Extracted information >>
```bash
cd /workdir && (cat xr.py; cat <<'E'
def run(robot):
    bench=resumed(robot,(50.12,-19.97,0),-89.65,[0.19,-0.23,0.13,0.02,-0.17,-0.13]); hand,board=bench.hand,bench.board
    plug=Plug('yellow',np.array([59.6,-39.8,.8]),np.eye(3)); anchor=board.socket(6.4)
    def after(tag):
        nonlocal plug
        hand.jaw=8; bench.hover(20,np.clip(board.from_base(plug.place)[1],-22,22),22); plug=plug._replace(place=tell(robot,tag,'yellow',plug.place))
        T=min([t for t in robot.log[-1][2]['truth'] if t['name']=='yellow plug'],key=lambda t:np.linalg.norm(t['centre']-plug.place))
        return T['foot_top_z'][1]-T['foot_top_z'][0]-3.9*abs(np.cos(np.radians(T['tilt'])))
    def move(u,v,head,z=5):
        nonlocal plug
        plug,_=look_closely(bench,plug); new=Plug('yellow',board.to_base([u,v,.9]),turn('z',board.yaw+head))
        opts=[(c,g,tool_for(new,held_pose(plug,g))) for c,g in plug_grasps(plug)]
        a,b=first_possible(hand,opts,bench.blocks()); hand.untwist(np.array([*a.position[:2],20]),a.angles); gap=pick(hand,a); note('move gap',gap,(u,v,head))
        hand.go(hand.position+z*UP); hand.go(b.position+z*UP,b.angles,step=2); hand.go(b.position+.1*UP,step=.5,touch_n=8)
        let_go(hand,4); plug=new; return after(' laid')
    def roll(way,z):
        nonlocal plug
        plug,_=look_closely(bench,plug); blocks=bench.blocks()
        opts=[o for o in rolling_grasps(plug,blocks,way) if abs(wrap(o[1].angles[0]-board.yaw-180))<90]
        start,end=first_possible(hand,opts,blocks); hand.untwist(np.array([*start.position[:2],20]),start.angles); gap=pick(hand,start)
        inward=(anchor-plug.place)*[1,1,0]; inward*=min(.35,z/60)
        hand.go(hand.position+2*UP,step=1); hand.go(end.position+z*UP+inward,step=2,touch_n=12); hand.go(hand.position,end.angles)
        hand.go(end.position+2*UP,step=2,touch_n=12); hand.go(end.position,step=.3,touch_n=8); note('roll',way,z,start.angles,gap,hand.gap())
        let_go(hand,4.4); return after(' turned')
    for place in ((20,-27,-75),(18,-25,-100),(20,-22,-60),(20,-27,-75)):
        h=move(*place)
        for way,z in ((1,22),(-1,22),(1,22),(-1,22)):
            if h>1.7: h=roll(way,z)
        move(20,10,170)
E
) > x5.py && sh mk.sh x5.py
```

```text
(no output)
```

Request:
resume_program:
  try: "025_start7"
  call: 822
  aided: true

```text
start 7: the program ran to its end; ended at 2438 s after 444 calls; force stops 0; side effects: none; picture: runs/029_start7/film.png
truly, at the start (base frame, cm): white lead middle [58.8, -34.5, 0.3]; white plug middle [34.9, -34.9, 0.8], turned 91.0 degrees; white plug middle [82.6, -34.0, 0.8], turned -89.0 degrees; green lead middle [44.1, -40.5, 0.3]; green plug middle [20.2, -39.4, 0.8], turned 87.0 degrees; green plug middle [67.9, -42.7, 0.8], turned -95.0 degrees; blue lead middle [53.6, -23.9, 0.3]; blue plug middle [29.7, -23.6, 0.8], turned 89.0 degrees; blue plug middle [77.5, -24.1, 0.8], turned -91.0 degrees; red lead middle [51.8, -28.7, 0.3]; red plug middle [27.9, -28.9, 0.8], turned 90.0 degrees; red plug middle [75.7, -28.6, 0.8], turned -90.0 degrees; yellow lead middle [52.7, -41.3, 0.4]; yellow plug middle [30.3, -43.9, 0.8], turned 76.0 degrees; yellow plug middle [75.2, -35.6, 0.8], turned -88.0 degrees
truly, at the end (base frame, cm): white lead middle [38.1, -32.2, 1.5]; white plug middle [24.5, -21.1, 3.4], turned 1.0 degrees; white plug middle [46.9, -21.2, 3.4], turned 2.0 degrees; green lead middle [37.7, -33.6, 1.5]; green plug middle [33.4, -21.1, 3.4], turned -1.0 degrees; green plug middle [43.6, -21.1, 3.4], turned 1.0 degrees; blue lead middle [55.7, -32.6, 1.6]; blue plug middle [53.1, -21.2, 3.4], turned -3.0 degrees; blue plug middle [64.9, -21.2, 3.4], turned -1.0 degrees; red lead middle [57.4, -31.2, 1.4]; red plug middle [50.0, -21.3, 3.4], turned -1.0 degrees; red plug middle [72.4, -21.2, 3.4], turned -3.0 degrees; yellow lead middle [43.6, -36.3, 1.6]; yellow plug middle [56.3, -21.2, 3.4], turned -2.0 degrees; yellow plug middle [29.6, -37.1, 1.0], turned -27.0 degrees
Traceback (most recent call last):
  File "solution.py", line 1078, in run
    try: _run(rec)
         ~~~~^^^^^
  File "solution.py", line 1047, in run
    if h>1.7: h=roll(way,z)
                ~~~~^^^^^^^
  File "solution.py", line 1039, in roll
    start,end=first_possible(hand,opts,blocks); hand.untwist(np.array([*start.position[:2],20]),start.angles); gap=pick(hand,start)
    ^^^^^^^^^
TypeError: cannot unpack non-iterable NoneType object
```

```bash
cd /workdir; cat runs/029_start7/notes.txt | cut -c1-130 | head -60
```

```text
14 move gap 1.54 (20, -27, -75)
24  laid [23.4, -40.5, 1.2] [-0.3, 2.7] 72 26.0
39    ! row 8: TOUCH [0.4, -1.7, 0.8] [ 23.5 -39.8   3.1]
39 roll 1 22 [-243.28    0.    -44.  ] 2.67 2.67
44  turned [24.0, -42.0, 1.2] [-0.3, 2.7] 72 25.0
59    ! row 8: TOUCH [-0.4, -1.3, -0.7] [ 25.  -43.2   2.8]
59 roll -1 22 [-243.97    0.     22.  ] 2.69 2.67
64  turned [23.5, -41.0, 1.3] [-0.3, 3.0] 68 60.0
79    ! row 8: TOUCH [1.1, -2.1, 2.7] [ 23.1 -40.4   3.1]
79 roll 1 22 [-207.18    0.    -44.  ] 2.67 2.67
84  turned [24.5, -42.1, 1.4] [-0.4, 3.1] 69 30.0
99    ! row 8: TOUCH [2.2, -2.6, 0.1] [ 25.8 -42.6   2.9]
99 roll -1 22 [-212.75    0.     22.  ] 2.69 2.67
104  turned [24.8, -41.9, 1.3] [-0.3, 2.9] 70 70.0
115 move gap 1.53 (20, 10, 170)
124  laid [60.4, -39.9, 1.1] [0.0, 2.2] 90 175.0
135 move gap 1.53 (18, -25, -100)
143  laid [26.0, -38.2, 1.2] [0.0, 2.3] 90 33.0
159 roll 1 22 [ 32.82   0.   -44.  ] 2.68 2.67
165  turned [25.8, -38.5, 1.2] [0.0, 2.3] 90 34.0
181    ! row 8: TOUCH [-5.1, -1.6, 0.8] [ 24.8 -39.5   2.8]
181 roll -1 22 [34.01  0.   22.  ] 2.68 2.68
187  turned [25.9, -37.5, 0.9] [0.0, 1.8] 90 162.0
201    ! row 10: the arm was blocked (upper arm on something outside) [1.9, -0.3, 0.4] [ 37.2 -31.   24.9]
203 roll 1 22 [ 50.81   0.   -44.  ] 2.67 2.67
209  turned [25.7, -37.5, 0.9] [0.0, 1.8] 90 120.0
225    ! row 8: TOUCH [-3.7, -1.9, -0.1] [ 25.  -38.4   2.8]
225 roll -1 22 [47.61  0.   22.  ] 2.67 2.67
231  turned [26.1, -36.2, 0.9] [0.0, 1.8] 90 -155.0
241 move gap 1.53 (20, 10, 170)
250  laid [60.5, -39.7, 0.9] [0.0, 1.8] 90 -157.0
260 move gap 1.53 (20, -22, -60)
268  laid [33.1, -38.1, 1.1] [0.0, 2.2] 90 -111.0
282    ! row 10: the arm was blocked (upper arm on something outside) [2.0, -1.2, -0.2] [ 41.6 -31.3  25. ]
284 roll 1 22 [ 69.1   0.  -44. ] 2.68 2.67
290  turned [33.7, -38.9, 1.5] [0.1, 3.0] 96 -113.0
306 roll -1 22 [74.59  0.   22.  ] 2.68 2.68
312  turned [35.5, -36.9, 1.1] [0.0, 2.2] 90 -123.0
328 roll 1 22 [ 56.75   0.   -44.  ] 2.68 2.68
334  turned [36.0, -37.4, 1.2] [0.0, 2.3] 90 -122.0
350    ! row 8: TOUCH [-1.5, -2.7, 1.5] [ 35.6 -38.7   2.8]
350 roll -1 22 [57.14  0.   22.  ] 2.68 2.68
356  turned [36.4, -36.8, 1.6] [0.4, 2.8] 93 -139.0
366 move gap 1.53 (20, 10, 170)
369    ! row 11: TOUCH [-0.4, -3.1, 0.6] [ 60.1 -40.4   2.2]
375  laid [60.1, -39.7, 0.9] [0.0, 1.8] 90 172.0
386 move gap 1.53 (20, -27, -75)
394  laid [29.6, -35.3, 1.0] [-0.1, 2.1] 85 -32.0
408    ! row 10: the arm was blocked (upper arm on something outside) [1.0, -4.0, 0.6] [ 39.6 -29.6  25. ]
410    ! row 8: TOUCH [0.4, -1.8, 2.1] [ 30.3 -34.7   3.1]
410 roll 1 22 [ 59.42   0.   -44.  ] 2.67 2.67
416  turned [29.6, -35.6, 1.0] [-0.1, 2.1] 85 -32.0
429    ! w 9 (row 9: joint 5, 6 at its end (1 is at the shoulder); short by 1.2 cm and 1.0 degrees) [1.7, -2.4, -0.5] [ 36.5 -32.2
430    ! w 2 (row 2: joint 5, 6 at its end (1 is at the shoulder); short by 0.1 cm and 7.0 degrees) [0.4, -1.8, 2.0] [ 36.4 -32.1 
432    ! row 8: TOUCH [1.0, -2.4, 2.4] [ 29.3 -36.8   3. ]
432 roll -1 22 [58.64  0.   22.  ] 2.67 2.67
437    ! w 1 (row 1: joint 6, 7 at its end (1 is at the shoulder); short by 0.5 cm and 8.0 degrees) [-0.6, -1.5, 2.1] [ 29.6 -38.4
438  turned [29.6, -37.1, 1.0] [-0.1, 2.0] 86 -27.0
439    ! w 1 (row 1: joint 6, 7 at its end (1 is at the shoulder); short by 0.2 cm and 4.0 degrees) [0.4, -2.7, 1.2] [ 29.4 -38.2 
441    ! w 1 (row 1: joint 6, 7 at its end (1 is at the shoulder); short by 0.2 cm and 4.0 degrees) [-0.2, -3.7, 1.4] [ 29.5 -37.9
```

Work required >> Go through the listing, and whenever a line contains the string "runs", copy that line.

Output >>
start 7: the program ran to its end; ended at 2438 s after 444 calls; force stops 0; side effects: none; picture: runs/029_start7/film.png
cd /workdir; cat runs/029_start7/notes.txt | cut -c1-130 | head -60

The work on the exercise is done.